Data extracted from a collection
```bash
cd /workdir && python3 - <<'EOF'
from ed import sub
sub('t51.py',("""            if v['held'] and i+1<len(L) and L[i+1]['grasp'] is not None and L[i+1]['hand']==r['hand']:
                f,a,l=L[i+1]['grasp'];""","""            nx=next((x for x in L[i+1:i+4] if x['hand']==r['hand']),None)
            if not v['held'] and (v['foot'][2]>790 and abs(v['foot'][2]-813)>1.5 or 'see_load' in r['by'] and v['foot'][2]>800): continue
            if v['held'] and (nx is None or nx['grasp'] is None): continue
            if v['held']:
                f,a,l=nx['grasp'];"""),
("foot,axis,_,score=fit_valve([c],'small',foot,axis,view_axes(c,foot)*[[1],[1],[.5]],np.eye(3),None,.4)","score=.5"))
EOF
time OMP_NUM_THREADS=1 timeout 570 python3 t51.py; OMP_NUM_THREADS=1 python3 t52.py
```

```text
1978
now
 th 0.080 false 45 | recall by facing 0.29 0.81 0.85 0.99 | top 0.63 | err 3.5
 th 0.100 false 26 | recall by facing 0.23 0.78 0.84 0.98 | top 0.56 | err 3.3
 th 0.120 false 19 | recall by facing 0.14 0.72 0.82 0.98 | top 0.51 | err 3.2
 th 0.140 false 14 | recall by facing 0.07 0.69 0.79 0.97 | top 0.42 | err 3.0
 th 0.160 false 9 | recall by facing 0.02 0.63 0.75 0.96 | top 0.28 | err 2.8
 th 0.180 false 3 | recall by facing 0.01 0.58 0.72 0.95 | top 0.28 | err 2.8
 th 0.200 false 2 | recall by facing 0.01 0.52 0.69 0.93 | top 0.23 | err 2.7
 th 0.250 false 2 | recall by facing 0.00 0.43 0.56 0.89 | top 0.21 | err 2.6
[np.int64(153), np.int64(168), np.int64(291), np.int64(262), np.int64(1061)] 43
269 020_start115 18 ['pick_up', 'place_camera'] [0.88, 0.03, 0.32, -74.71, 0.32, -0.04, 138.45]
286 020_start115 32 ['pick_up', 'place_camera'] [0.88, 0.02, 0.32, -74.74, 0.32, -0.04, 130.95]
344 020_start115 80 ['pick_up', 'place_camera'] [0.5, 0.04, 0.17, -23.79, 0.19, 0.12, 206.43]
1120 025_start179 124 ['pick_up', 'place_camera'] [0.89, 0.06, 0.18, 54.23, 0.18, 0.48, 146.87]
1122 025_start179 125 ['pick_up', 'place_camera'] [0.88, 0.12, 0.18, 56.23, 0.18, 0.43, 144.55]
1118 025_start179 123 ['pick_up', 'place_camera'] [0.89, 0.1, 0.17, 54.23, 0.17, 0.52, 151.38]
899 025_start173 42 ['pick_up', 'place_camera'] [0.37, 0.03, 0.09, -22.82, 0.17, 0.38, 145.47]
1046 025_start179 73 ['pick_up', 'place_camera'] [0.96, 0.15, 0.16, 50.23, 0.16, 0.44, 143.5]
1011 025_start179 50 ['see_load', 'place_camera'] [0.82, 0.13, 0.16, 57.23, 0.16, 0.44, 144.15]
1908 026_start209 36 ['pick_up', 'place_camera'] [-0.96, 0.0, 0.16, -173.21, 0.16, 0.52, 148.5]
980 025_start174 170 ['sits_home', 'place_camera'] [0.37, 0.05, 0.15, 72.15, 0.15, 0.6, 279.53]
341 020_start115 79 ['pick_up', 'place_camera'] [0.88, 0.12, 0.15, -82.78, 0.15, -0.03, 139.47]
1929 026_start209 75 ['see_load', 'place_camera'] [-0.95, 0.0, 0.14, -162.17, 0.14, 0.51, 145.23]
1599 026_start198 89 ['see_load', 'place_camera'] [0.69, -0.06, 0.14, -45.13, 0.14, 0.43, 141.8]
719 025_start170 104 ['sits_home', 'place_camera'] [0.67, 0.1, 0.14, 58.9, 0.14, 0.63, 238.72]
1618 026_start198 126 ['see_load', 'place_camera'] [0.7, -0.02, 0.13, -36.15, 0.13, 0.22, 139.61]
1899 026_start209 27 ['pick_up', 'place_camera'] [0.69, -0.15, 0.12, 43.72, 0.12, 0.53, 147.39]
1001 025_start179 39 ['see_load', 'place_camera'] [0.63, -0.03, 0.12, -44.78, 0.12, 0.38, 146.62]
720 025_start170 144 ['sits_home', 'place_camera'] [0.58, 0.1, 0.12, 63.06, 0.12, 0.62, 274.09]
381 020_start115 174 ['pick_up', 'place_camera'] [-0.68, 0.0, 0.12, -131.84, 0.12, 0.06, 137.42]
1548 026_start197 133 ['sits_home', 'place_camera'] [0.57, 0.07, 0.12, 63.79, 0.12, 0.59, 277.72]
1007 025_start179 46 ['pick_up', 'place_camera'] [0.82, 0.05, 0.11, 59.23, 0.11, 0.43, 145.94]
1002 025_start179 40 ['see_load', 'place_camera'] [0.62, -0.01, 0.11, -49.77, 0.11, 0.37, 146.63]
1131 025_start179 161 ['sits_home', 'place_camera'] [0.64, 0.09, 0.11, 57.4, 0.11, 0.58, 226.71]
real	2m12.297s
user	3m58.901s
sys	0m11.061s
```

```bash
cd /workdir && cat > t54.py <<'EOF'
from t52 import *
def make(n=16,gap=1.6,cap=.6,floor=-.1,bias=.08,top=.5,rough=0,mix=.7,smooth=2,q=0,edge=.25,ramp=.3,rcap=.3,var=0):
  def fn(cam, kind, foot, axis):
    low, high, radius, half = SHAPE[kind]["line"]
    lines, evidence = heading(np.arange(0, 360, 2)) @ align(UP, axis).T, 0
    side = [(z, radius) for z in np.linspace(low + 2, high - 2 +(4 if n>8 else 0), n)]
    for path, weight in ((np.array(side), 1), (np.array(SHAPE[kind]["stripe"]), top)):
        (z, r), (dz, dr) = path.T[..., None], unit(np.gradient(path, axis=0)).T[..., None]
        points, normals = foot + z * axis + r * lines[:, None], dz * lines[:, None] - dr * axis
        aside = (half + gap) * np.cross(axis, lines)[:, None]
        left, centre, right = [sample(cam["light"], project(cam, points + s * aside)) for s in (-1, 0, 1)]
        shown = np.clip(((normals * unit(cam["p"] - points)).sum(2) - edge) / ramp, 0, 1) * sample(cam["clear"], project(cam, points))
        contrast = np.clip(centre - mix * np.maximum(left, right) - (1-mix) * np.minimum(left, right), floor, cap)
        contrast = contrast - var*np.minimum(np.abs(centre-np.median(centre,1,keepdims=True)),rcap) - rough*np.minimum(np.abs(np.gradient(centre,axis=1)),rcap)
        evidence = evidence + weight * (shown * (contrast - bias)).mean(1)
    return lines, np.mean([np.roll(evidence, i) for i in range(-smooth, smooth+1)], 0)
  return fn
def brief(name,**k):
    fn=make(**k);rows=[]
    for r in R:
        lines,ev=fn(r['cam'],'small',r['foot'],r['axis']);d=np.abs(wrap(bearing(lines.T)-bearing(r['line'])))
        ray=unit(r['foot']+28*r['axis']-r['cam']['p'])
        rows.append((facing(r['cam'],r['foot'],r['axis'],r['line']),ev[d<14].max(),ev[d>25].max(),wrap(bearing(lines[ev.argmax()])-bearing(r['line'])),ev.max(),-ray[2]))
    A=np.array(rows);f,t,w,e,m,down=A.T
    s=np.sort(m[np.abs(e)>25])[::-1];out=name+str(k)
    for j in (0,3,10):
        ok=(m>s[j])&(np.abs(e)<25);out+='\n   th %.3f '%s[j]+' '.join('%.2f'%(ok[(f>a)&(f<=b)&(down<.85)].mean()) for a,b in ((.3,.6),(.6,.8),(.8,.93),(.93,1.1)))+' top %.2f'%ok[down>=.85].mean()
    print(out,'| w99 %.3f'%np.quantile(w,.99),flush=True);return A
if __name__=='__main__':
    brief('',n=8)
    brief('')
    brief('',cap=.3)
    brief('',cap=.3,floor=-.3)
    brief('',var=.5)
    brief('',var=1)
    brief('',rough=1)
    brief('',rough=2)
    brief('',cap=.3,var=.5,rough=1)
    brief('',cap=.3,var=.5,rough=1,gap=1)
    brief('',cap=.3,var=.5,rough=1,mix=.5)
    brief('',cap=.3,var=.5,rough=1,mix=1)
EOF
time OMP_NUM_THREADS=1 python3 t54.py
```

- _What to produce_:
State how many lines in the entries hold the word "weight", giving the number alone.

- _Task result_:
2